We showed them a full table of contents.

We admitted that we were emailing a lot. ๐Ÿ˜…

We gave them a CTA at every point.

203 new customers, damn, expectations met and exceeded.

[12]

#The Last Day

People procrastinate and the last day of a sale is almost always the strongest. We like to send multiple emails.

The first email of the day with a short bullet list describing what we are selling followed by a video of Matt giving a tour and personally explaining the Core Volume.

I added a cheeky countdown timer too, which is effective for folks that like to put off decisions.

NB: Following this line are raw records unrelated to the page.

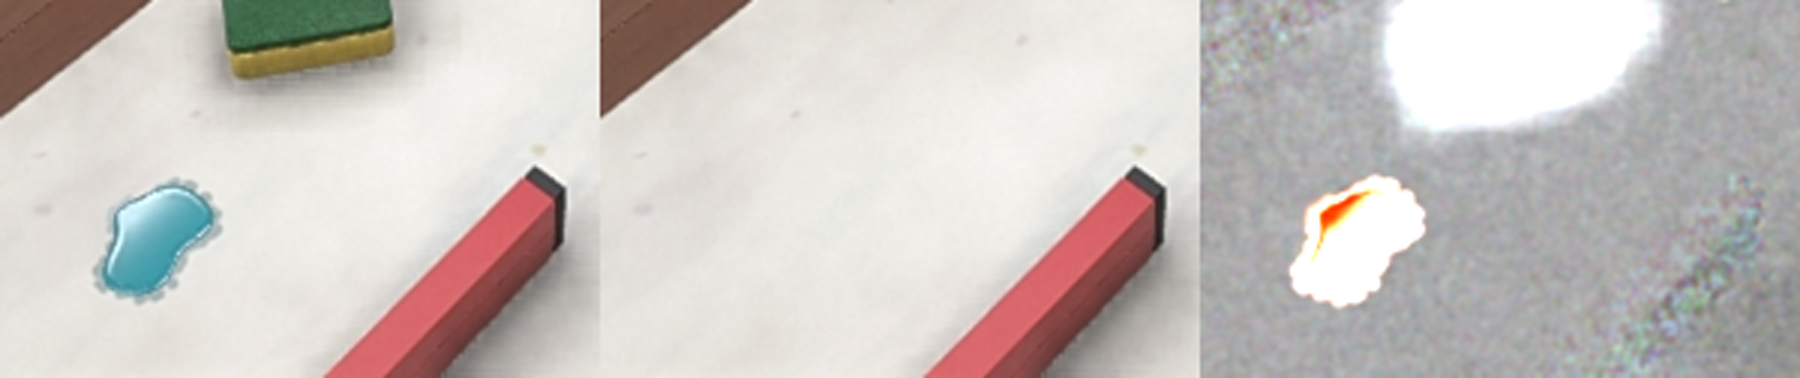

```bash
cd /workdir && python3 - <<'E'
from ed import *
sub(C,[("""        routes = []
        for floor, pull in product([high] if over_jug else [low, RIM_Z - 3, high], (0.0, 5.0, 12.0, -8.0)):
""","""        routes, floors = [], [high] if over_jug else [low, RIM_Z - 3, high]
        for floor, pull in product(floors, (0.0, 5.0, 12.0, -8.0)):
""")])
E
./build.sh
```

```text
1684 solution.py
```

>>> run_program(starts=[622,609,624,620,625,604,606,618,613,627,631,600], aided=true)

The sales were flooding in.

6 hours later I followed up with a very terse "last chance" matter-o-fact email and CTA.

Sales picked up again.

We closed the day with 376 new learners putting the total at 1281 learners and $415,000 gross revenue, just shy of $400k net after fees and a handful of immediate refunds (which we are very happy to give.

[13]

#"Just Another Tuesday"

"Just another Tuesday" is a saying from my friend nickd. How does it feel to have a successful launch and make a modest pile of money?

Good.

For sure, but what it means is that the work is real and we can take on the next iteration with less pressure. Matt is funded, the free resources we want to create are funded, and we are extremely excited to work on the full release of the Total TypeScript Core Volume.

We closed the sales window and will work with our pre-release learners to polish and refine the Core Volume.

We will layer additional value on top of the Core Volume, and will probably raise the price for the final release because it's worth it and we can add enough goodies and bonuses for it to make sense.

We coiled a spring, sprung it, and now we will recoil it again for an even bigger launch.